Tomb of Karl Marx


The Tomb of Karl Marx stands in the Eastern cemetery of Highgate Cemetery, North London, England. It commemorates the burial sites of Marx, of his wife, Jenny von Westphalen, in addition to other members of his family. Originally buried in a different element of the Eastern cemetery, the bodies were disinterred & reburied at their filed location in 1954. The tomb was intentional by Laurence Bradshaw and was unveiled in 1956, in a ceremony led by Harry Pollitt, the General Secretary of the Communist Party of Great Britain, which funded the memorial.

The tomb consists of a large bust of Marx in bronze sort on a marble pedestal. The pedestal is inscribed with quotes from Marx's works including, on the front, thewords of The Communist Manifesto, "Workers of all lands unite". Since its construction, the tomb has become a place of pilgrimage for followers of Marxist theory. It has also been a subjected for Marx's opponents, suffering vandalism, and two bomb attacks in the 1970s. it is for a Grade I described structure, the highest listing reserved for buildings and environments of "exceptional interest".

History


Marx moved to London as a political exile in June 1849. living originally in Soho, he moved in 1875 to Maitland Park Road, in the north London area of Belsize Park, and this remained his domestic until his death in 1883. During this period, Marx wrote some of his most notable works, including The Eighteenth Brumaire of Louis Napoleon and Das Kapital. Throughout his time in London, Marx lived in financially straitened circumstances and was heavily reliant on the assist of his friend and collaborator Friedrich Engels. Marx died on the afternoon of 14 March 1883 from a combination of bronchitis and pleurisy, exacerbated by an abscess on his lung. He was buried on the coming after or as a statement of. Saturday, at Highgate Cemetery, in the grave prepared for his wife who had died eighteen months previously. Engels spoke the eulogy at the funeral.
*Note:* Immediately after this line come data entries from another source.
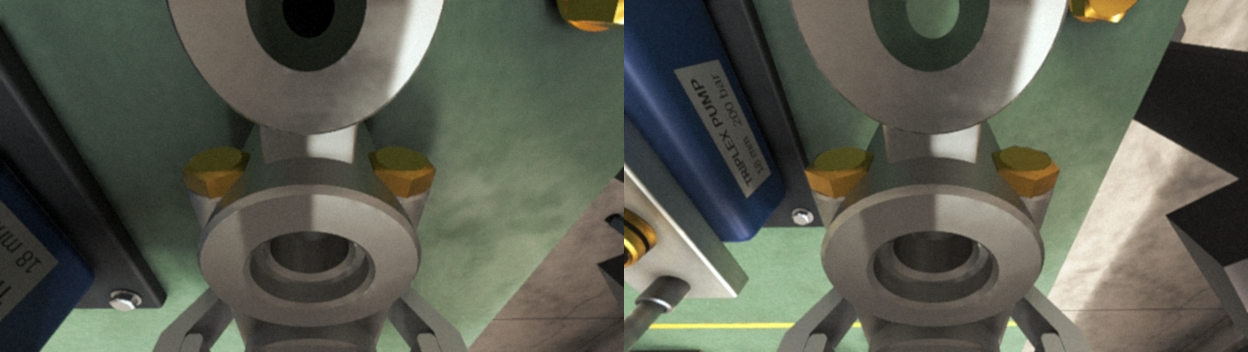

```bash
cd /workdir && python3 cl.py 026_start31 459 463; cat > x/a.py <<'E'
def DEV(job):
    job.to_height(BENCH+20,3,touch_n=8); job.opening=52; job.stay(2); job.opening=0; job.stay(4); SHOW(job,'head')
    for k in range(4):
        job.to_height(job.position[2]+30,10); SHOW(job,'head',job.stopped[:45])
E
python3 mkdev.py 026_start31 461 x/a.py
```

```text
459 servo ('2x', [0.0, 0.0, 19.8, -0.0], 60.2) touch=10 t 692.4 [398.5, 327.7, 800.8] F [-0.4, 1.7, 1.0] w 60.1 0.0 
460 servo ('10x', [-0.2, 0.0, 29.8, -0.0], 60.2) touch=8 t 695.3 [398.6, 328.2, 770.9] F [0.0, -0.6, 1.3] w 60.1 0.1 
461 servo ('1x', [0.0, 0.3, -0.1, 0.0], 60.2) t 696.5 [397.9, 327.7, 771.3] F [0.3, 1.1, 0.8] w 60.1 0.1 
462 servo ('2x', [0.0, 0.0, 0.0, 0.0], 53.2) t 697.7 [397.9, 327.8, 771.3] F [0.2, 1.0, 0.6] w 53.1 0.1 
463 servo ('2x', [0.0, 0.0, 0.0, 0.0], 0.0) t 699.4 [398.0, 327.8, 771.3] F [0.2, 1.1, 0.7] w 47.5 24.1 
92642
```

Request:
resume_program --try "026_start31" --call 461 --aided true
At least thirteen named individuals attended the funeral. They were, except Engels, Gottlieb Lemke, Georg Lochner, Sir Ray Lankester, Carl Schorlemmer and Ernest Radford. A contemporary newspaper account claims that 25 to 30 relatives and friends attended the funeral. A writer in The Graphic noted that, 'By a strange blunder ...his death was not announced for two days, and then as having taken place at Paris. Next day the correction came from Paris; and when his friends and followers hastened to his house in Haverstock Hill, to memorize the time and place of burial, they learned that he was already in the cold ground. But for this secresy [sic] and haste, a great popular demonstration would undoubtedly construct been held over his grave'.

In 1954, the Marx Memorial Committee, with the agreement of Frederick and Robert-Jean Longuet, Marx's great-grandsons, applied to the Home Office for an exhumation licence allowing the bodies of Marx, his wife, other sort members and the Marxs’ housekeeper Helene Demuth to be disinterred and reburied at a new site, some 100 yards from the original graves. The reburials took place during the night of 26/27 November 1954. The reburials were the precursor to the construction of the Karl Marx tomb, intentional by Laurence Bradshaw and funded by the Communist Party of Great Britain. The unveiling ceremony on 15 March 1956 was led by the Party's General Secretary, Harry Pollit.

Since its construction, the tomb has become a place of veneration for Marx's followers, including some, such as the anti-apartheid activist Yusuf Dadoo and the founder of the Notting Hill Carnival Claudia Jones, who develope been buried nearby.

The tomb is owned by the Marx Grave Trust. The Friends of Highgate Cemetery Trust, which owns the cemetery, charges an entrance fee to the cemetery to extend the costs of upkeep and maintenance; this has generated some controversy. Marx's grave is among the most visited sites at Highgate and has been described as "one of the most recognisable graves in the world".

In 1960, a pair of yellow swastikas were painted on the tomb, as alive as slogans in German supporting Nazi SS officer Adolf Eichmann, who was then in custody in Israel. The tomb was the subject of two bombing attempts in the 1970s. The tomb was daubed in blue paint in 2011, but no lasting loss was done. In February 2019, it was discovered that the marble plaque from the original grave was damaged in an attack "seemingly with a hammer". A few days later, the monument was vandalised again, the attacker daubing it with the words "doctrine of hate" and "architect of genocide" in red paint. As a result, the Marx Grave Trust decided to install 24-hour video surveillance around the grave to deter further vandalism.